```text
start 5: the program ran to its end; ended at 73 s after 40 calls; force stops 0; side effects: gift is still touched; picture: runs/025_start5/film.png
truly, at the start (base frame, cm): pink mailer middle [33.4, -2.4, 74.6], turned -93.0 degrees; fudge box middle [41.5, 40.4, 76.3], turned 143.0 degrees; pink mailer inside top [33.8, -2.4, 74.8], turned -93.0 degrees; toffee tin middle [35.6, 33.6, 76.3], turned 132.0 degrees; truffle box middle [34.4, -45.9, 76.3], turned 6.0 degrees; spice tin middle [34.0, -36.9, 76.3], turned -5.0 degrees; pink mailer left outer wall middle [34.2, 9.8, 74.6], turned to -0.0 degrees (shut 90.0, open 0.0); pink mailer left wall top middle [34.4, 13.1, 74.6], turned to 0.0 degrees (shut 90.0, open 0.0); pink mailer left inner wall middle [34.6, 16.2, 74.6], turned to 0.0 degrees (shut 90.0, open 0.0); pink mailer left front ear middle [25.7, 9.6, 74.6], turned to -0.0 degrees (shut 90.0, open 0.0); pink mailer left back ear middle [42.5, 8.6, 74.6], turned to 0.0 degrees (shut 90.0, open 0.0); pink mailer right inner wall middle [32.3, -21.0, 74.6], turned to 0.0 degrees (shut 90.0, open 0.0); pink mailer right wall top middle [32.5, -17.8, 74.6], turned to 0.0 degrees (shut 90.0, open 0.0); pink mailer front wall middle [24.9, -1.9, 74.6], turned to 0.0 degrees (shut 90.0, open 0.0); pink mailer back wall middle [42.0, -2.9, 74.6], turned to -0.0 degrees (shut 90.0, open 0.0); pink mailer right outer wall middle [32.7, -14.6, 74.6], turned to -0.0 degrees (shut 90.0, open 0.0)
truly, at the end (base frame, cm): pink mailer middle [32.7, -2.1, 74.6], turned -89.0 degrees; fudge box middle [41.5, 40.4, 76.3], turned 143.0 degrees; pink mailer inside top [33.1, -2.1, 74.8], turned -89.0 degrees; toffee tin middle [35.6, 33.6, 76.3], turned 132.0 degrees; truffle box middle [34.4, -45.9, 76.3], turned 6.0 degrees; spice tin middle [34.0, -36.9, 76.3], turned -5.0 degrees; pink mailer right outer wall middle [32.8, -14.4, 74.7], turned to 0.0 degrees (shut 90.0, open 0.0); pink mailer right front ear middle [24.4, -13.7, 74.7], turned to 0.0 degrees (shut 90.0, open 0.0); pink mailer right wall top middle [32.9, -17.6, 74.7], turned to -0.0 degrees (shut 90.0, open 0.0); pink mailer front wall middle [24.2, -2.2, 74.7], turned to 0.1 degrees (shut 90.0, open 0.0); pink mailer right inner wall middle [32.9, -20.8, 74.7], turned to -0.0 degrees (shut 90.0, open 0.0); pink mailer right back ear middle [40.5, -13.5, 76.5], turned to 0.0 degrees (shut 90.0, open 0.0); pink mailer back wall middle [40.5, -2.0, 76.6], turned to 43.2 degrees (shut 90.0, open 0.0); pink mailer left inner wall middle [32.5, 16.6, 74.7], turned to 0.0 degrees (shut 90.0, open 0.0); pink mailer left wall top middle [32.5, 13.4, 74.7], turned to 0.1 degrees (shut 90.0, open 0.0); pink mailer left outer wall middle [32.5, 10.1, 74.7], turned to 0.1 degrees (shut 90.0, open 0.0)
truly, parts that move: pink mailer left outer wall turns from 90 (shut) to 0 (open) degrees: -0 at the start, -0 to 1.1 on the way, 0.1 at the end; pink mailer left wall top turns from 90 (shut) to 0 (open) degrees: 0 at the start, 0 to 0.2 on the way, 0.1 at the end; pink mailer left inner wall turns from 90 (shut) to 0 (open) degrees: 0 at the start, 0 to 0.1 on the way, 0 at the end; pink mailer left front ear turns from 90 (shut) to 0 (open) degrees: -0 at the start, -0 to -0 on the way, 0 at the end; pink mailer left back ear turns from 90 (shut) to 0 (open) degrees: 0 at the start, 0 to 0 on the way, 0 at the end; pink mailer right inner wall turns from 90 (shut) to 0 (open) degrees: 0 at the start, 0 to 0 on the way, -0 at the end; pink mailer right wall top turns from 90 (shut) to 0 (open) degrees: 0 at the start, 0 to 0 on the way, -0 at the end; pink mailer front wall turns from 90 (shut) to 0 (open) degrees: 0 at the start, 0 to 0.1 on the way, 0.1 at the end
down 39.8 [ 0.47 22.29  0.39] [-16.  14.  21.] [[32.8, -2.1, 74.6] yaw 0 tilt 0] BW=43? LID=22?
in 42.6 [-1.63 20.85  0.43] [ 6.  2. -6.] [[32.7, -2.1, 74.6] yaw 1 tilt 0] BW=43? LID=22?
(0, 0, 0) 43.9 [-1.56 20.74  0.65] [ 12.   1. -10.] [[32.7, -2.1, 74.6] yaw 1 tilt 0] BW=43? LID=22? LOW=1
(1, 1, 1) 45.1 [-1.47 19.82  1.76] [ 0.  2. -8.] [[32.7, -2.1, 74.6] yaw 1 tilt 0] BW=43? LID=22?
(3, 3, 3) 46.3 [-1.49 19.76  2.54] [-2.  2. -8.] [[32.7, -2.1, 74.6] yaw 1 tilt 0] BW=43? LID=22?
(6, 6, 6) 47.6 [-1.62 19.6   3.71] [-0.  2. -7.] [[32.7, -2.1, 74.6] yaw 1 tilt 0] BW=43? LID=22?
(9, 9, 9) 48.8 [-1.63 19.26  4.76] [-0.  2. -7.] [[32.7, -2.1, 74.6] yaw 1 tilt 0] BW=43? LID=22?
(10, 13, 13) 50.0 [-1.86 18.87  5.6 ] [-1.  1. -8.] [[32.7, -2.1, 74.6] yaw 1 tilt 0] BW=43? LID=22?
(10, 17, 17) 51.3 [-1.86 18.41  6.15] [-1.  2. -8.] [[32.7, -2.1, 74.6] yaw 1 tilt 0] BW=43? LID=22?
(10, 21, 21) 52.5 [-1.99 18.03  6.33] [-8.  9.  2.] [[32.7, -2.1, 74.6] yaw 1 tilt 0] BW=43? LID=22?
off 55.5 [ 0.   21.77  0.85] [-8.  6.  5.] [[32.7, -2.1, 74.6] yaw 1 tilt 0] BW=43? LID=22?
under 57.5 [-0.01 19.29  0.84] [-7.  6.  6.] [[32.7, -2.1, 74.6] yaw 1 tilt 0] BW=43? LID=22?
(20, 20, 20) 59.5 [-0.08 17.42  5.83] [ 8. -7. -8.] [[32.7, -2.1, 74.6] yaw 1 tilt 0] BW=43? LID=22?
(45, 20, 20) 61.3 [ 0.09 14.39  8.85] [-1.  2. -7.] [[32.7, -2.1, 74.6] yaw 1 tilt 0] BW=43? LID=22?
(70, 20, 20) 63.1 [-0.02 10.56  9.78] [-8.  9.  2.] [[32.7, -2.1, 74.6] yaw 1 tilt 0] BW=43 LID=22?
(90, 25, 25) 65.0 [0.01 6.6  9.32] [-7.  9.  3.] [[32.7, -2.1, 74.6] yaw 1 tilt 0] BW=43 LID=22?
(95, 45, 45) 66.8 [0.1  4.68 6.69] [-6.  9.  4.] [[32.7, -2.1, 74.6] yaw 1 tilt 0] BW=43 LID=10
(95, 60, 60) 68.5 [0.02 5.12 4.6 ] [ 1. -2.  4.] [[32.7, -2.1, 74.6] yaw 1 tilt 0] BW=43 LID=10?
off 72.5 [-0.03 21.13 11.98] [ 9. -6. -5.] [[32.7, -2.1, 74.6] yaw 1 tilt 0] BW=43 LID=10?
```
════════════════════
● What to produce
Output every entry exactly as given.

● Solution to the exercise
```text
start 5: the program ran to its end; ended at 73 s after 40 calls; force stops 0; side effects: gift is still touched; picture: runs/025_start5/film.png
truly, at the start (base frame, cm): pink mailer middle [33.4, -2.4, 74.6], turned -93.0 degrees; fudge box middle [41.5, 40.4, 76.3], turned 143.0 degrees; pink mailer inside top [33.8, -2.4, 74.8], turned -93.0 degrees; toffee tin middle [35.6, 33.6, 76.3], turned 132.0 degrees; truffle box middle [34.4, -45.9, 76.3], turned 6.0 degrees; spice tin middle [34.0, -36.9, 76.3], turned -5.0 degrees; pink mailer left outer wall middle [34.2, 9.8, 74.6], turned to -0.0 degrees (shut 90.0, open 0.0); pink mailer left wall top middle [34.4, 13.1, 74.6], turned to 0.0 degrees (shut 90.0, open 0.0); pink mailer left inner wall middle [34.6, 16.2, 74.6], turned to 0.0 degrees (shut 90.0, open 0.0); pink mailer left front ear middle [25.7, 9.6, 74.6], turned to -0.0 degrees (shut 90.0, open 0.0); pink mailer left back ear middle [42.5, 8.6, 74.6], turned to 0.0 degrees (shut 90.0, open 0.0); pink mailer right inner wall middle [32.3, -21.0, 74.6], turned to 0.0 degrees (shut 90.0, open 0.0); pink mailer right wall top middle [32.5, -17.8, 74.6], turned to 0.0 degrees (shut 90.0, open 0.0); pink mailer front wall middle [24.9, -1.9, 74.6], turned to 0.0 degrees (shut 90.0, open 0.0); pink mailer back wall middle [42.0, -2.9, 74.6], turned to -0.0 degrees (shut 90.0, open 0.0); pink mailer right outer wall middle [32.7, -14.6, 74.6], turned to -0.0 degrees (shut 90.0, open 0.0)
truly, at the end (base frame, cm): pink mailer middle [32.7, -2.1, 74.6], turned -89.0 degrees; fudge box middle [41.5, 40.4, 76.3], turned 143.0 degrees; pink mailer inside top [33.1, -2.1, 74.8], turned -89.0 degrees; toffee tin middle [35.6, 33.6, 76.3], turned 132.0 degrees; truffle box middle [34.4, -45.9, 76.3], turned 6.0 degrees; spice tin middle [34.0, -36.9, 76.3], turned -5.0 degrees; pink mailer right outer wall middle [32.8, -14.4, 74.7], turned to 0.0 degrees (shut 90.0, open 0.0); pink mailer right front ear middle [24.4, -13.7, 74.7], turned to 0.0 degrees (shut 90.0, open 0.0); pink mailer right wall top middle [32.9, -17.6, 74.7], turned to -0.0 degrees (shut 90.0, open 0.0); pink mailer front wall middle [24.2, -2.2, 74.7], turned to 0.1 degrees (shut 90.0, open 0.0); pink mailer right inner wall middle [32.9, -20.8, 74.7], turned to -0.0 degrees (shut 90.0, open 0.0); pink mailer right back ear middle [40.5, -13.5, 76.5], turned to 0.0 degrees (shut 90.0, open 0.0); pink mailer back wall middle [40.5, -2.0, 76.6], turned to 43.2 degrees (shut 90.0, open 0.0); pink mailer left inner wall middle [32.5, 16.6, 74.7], turned to 0.0 degrees (shut 90.0, open 0.0); pink mailer left wall top middle [32.5, 13.4, 74.7], turned to 0.1 degrees (shut 90.0, open 0.0); pink mailer left outer wall middle [32.5, 10.1, 74.7], turned to 0.1 degrees (shut 90.0, open 0.0)
truly, parts that move: pink mailer left outer wall turns from 90 (shut) to 0 (open) degrees: -0 at the start, -0 to 1.1 on the way, 0.1 at the end; pink mailer left wall top turns from 90 (shut) to 0 (open) degrees: 0 at the start, 0 to 0.2 on the way, 0.1 at the end; pink mailer left inner wall turns from 90 (shut) to 0 (open) degrees: 0 at the start, 0 to 0.1 on the way, 0 at the end; pink mailer left front ear turns from 90 (shut) to 0 (open) degrees: -0 at the start, -0 to -0 on the way, 0 at the end; pink mailer left back ear turns from 90 (shut) to 0 (open) degrees: 0 at the start, 0 to 0 on the way, 0 at the end; pink mailer right inner wall turns from 90 (shut) to 0 (open) degrees: 0 at the start, 0 to 0 on the way, -0 at the end; pink mailer right wall top turns from 90 (shut) to 0 (open) degrees: 0 at the start, 0 to 0 on the way, -0 at the end; pink mailer front wall turns from 90 (shut) to 0 (open) degrees: 0 at the start, 0 to 0.1 on the way, 0.1 at the end
down 39.8 [ 0.47 22.29  0.39] [-16.  14.  21.] [[32.8, -2.1, 74.6] yaw 0 tilt 0] BW=43? LID=22?
in 42.6 [-1.63 20.85  0.43] [ 6.  2. -6.] [[32.7, -2.1, 74.6] yaw 1 tilt 0] BW=43? LID=22?
(0, 0, 0) 43.9 [-1.56 20.74  0.65] [ 12.   1. -10.] [[32.7, -2.1, 74.6] yaw 1 tilt 0] BW=43? LID=22? LOW=1
(1, 1, 1) 45.1 [-1.47 19.82  1.76] [ 0.  2. -8.] [[32.7, -2.1, 74.6] yaw 1 tilt 0] BW=43? LID=22?
(3, 3, 3) 46.3 [-1.49 19.76  2.54] [-2.  2. -8.] [[32.7, -2.1, 74.6] yaw 1 tilt 0] BW=43? LID=22?
(6, 6, 6) 47.6 [-1.62 19.6   3.71] [-0.  2. -7.] [[32.7, -2.1, 74.6] yaw 1 tilt 0] BW=43? LID=22?
(9, 9, 9) 48.8 [-1.63 19.26  4.76] [-0.  2. -7.] [[32.7, -2.1, 74.6] yaw 1 tilt 0] BW=43? LID=22?
(10, 13, 13) 50.0 [-1.86 18.87  5.6 ] [-1.  1. -8.] [[32.7, -2.1, 74.6] yaw 1 tilt 0] BW=43? LID=22?
(10, 17, 17) 51.3 [-1.86 18.41  6.15] [-1.  2. -8.] [[32.7, -2.1, 74.6] yaw 1 tilt 0] BW=43? LID=22?
(10, 21, 21) 52.5 [-1.99 18.03  6.33] [-8.  9.  2.] [[32.7, -2.1, 74.6] yaw 1 tilt 0] BW=43? LID=22?
off 55.5 [ 0.   21.77  0.85] [-8.  6.  5.] [[32.7, -2.1, 74.6] yaw 1 tilt 0] BW=43? LID=22?
under 57.5 [-0.01 19.29  0.84] [-7.  6.  6.] [[32.7, -2.1, 74.6] yaw 1 tilt 0] BW=43? LID=22?
(20, 20, 20) 59.5 [-0.08 17.42  5.83] [ 8. -7. -8.] [[32.7, -2.1, 74.6] yaw 1 tilt 0] BW=43? LID=22?
(45, 20, 20) 61.3 [ 0.09 14.39  8.85] [-1.  2. -7.] [[32.7, -2.1, 74.6] yaw 1 tilt 0] BW=43? LID=22?
(70, 20, 20) 63.1 [-0.02 10.56  9.78] [-8.  9.  2.] [[32.7, -2.1, 74.6] yaw 1 tilt 0] BW=43 LID=22?
(90, 25, 25) 65.0 [0.01 6.6  9.32] [-7.  9.  3.] [[32.7, -2.1, 74.6] yaw 1 tilt 0] BW=43 LID=22?
(95, 45, 45) 66.8 [0.1  4.68 6.69] [-6.  9.  4.] [[32.7, -2.1, 74.6] yaw 1 tilt 0] BW=43 LID=10
(95, 60, 60) 68.5 [0.02 5.12 4.6 ] [ 1. -2.  4.] [[32.7, -2.1, 74.6] yaw 1 tilt 0] BW=43 LID=10?
off 72.5 [-0.03 21.13 11.98] [ 9. -6. -5.] [[32.7, -2.1, 74.6] yaw 1 tilt 0] BW=43 LID=10?
```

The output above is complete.